Food Insecurity
Right now, many of us are wincing each time our gas tank is creeping towards ‘E,’ and we’re noticing our grocery bills are getting higher. The pandemic is still putting us through our paces, but we are not the only ones feeling the strain on our wallet. This year many of our colleges and universities returned to full-time, in-person instruction. With the return to campus, there were some notable changes amongst our students.

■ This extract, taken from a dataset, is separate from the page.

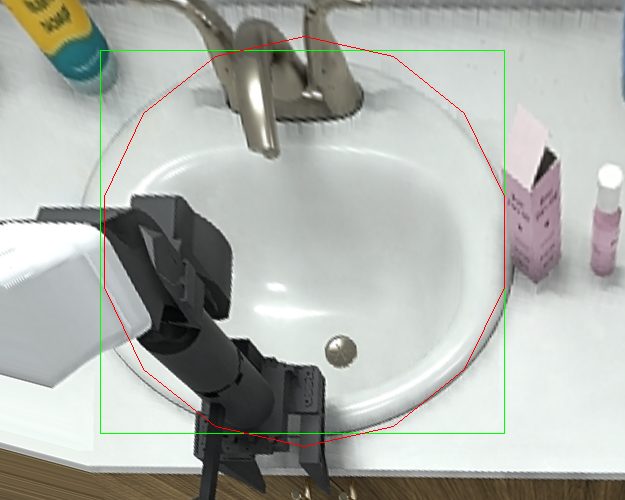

At Susquehanna University, where I work as the First-Year Experience Librarian, my colleagues and I were noticing that the café in our library was busier than normal. In fact, it would have a line out the door from open until close. The café manager shared that they were averaging one thousand meal swipes a week –at the school’s smallest eatery. Like many places, our Dining Services Office was struggling to find enough staff. Students were also still wary of COVID, and they preferred the grab-and-go options of the library café and other campus eateries over the large open and maskless space that was the main dining hall. Students were sometimes waiting two hours for food after submitting an order. Some were putting in lunch orders at breakfast or skipping the lines (and dinner) altogether to make it to class on time. Bottom line? Our students were hungry.
In my role I work closely with Student Life, and I was expressing to one of my colleagues my concerns over student food insecurity. She told me that there were two pantries on campus (one in our chapel and one at the Hillel House), but she lamented that the need was growing beyond what those pantries could provide. Considering the library is located on the opposite side of campus from the chapel, I and my colleague, Tracy Powell, proposed we started a third pantry in the library.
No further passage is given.